WHOOP, a Boston-based digital fitness startup, announced on Nov. 12, 2019, that it had raised $55 million in Series D funding, a combination of both equity and debt. This funding round brings the company’s total investment to roughly $100 million.
This announcement comes hot off the heels of Google’s announcement that it intends to acquire Fitbit. Interestingly, WHOOP’s Series D round was led by Foundry Group, a Fitbit investor. Other investors included Two Sigma Ventures, Accomplice, Thursday Ventures, Promus Ventures, and Silicon Valley Bank, as well as strategic individuals.
WHOOP uses a combination of hardware and software to measure and analyze users’ physiological data and optimize the way they train, recover, and sleep. Its wearable tech, WHOOP Strap, uses five sensors to collect 24/7 data on metrics like heart rate variability, muscle strain and recovery, and sleep patterns. Users can then access this data via the app, all of which is only available through a monthly membership. Notably, WHOOP is an outlier in the wearable tech space because the company no longer charges an upfront cost for their device; instead, it is included for free with a user's monthly membership.
WHOOP’s CEO and cofounder, Will Ahmed, stated in the announcement that this new capital will go toward improving the membership experience, such as new analytics features, new software features to connect users, and upgraded membership services. He has yet to disclose the company’s financial position, but described it as healthy.

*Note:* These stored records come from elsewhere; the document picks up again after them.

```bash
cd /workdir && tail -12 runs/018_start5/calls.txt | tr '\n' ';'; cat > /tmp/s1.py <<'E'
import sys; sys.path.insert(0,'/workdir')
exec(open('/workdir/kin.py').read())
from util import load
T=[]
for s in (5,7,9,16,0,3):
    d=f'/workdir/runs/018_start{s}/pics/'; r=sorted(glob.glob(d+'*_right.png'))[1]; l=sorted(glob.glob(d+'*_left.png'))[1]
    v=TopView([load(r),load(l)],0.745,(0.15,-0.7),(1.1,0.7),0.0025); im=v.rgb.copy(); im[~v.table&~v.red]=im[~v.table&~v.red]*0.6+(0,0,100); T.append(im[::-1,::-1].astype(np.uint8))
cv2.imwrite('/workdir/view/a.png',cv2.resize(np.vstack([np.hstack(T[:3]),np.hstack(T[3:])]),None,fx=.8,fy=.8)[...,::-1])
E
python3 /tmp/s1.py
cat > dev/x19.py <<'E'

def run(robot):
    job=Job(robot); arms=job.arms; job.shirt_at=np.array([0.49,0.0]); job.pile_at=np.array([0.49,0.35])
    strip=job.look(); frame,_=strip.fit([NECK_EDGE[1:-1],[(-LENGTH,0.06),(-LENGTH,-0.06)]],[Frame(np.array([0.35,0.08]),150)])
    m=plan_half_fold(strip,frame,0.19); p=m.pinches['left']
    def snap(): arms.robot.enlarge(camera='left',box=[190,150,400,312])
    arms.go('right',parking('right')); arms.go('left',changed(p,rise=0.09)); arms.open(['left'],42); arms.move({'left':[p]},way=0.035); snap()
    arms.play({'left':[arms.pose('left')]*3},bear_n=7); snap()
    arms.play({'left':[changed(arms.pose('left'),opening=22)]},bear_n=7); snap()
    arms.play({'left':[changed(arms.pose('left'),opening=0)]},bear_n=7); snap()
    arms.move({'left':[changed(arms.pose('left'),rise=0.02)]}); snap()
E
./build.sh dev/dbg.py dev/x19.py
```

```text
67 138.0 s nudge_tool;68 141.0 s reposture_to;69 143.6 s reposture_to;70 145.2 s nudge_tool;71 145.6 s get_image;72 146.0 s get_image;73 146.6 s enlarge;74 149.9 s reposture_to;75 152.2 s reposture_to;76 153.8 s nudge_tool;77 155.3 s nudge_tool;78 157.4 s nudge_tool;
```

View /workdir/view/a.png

Thus far, WHOOP has captured the attention of relevant high-profile investors such as Twitter CEO Jack Dorsey, former NBA commissioner David Stern, and highly celebrated NBA basketball player Kevin Durant.
WHOOP’s user base is extremely diverse, ranging from professional athletes and Fortune 500 CEOs, to fitness enthusiasts and endurance competitors, to doctors and military personnel. While the company prides itself on being a pioneer in human performance tech, wearable products all over the market have begun to measure a range of health analytics. Take Apple, for example, whose Apple Watch 4 now includes both an atrial fibrillation-detecting algorithm and an ECG. Technology is rapidly transforming the way people manage their health and wellness, and digital fitness tools will continue to not only impact personal fitness, but also enhance the health care sector’s approach to patient care.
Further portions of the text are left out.